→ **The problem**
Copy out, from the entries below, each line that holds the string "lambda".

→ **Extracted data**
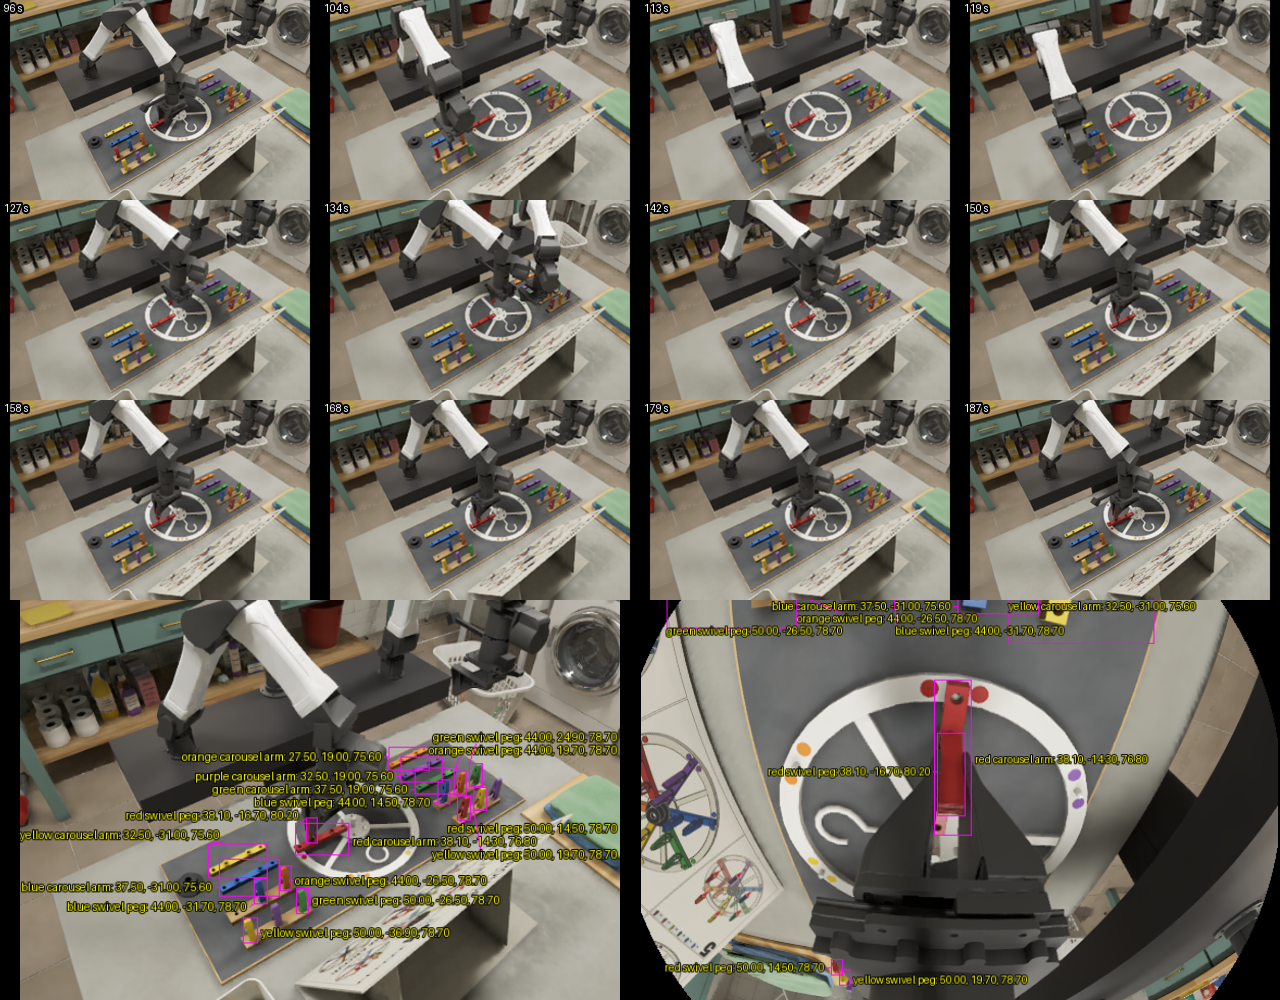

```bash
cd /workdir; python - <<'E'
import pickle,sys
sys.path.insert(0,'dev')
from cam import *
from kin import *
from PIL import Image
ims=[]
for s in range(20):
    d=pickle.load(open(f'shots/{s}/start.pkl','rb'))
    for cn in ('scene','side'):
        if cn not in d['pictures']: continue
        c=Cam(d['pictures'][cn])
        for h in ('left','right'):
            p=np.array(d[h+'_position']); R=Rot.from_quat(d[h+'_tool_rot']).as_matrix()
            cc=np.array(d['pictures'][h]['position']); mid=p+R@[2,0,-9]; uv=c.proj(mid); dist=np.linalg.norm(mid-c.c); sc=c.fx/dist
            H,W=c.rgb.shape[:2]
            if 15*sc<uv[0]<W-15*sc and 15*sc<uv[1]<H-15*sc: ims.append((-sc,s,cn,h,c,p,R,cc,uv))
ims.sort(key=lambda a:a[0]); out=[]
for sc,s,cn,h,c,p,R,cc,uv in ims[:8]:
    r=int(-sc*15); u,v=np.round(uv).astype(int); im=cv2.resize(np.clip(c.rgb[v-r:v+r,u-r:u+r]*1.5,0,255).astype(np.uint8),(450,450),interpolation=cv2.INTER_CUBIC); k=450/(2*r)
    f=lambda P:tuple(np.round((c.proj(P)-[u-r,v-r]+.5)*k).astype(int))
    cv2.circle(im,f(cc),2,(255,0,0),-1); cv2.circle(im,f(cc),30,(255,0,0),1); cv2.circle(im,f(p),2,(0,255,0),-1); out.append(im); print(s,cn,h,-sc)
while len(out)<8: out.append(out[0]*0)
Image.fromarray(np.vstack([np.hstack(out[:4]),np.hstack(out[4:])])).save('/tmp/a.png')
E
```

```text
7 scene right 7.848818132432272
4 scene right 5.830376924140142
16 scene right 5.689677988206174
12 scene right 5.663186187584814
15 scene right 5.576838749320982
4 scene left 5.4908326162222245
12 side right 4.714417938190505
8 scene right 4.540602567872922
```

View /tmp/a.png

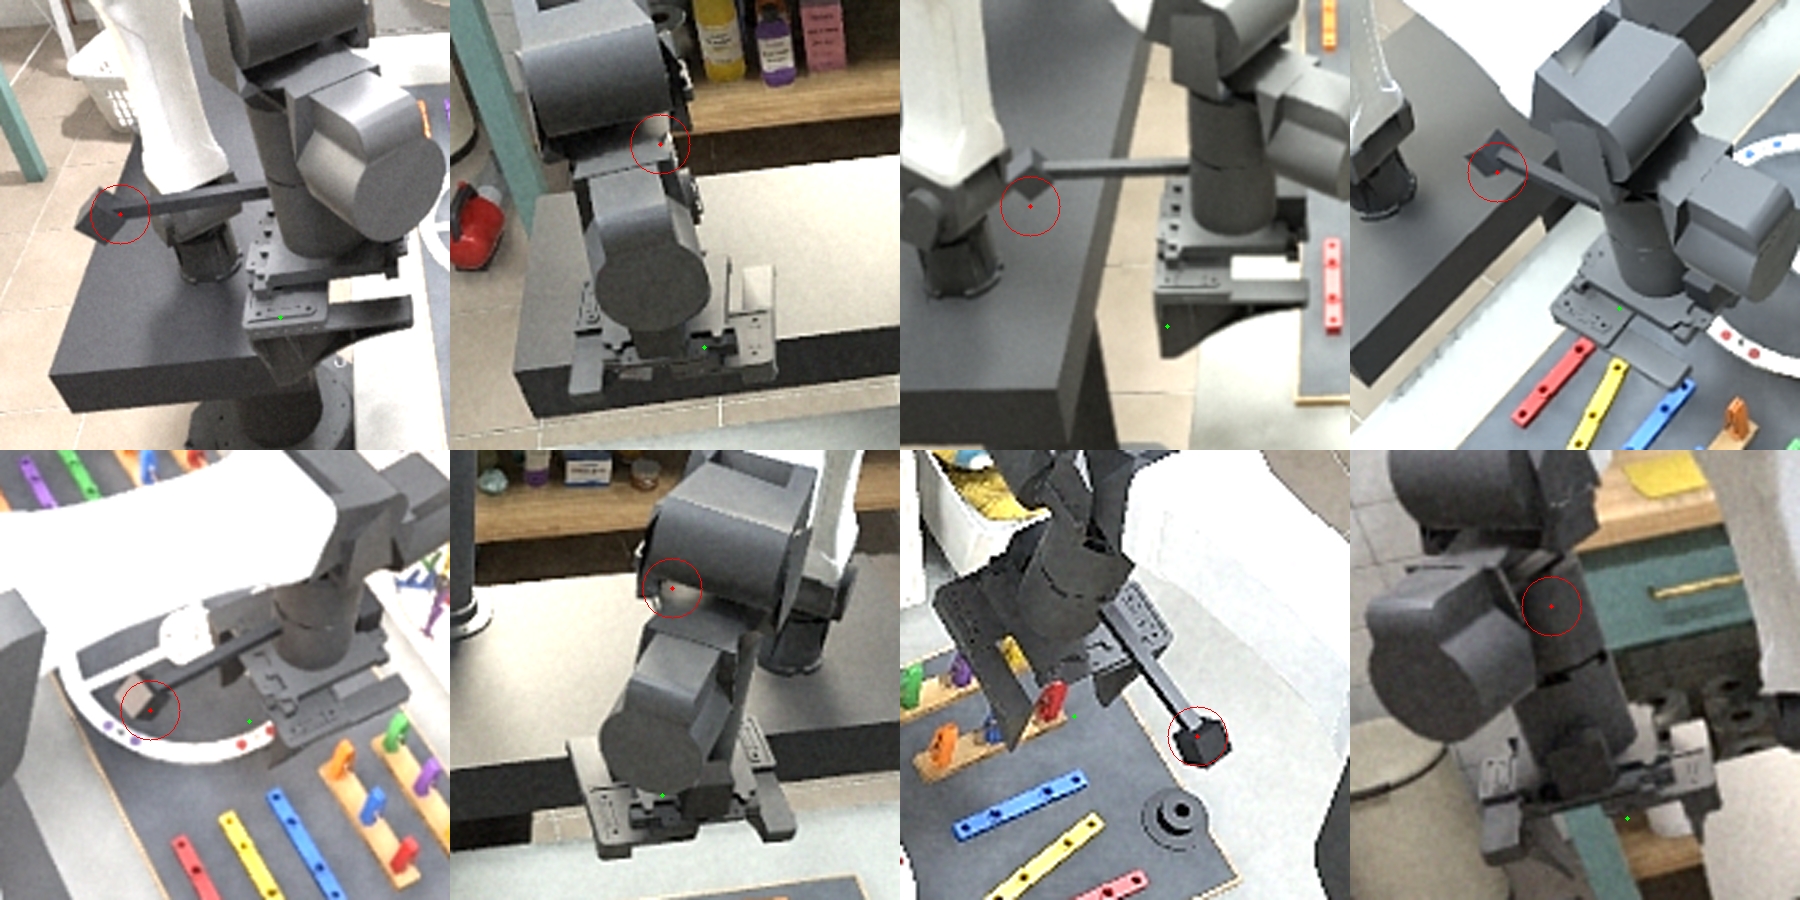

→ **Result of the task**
ims.sort(key=lambda a:a[0]); out=[]
    f=lambda P:tuple(np.round((c.proj(P)-[u-r,v-r]+.5)*k).astype(int))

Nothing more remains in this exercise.